Under that perspective, the main purpose of the Supreme Court is not to create law; on the contrary, the Supreme Court has the function of serving as an interpreter of the United States Constitution. The Court has to bring justice to the citizens, arbitrating disputes that can be sensible for the well-being of the American population and guaranteeing that the citizens have equal rights and justice. Nonetheless, before reaching the Supreme Court, there are two other instances in the Federal Court System; the District Courts and the Court of Appeals. There are 94 district courts in the U.S. These courts resolve legal disputes on a Federal level, determining the facts, like State Courts, and deciding through a trial with a jury, which part of the dispute is right. On top of the District Courts is the Court of Appeals; there are 13 courts of appeals in the country, organized regionally. The main prerogative of the Court of Appeals is to determine whether or not the law was applied correctly in the District Courts, hearing challenges to the court decisions. The Court does not use a jury, relying on three judges to pass judgment.

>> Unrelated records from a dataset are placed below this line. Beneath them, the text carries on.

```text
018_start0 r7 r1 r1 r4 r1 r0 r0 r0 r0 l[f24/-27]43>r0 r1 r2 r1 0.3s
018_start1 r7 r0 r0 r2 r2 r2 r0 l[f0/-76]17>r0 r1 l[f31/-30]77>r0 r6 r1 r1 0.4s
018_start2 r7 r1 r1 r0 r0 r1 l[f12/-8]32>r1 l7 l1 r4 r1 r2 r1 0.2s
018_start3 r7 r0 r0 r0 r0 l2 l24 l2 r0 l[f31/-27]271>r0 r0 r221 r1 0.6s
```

The courts have a largely ruling approach, which means they possess the powers to prosecute and process any potential abuse, oppression, and injustice in the country. These powers are essential in a Federal system to balance the power of the states. However, the courts cannot change laws, nor prosecute or judge matters on a state level. On the other hand, the Supreme Court can amend and rectify omissions or defects in a decision, if these amendments do not change the nature of the decision. Ultimately, the United States of America’s judicial, legislative, and executive powers are balanced against one another, which prevents any of them from becoming too powerful. The Legislative branch can impeach the president, the president can recommend legislator, and the Supreme Court can impeach judges and make amendments to overturn executive decisions. This carefully planned balance between powers is the backbone of the American democracy and the heart of the American way of life.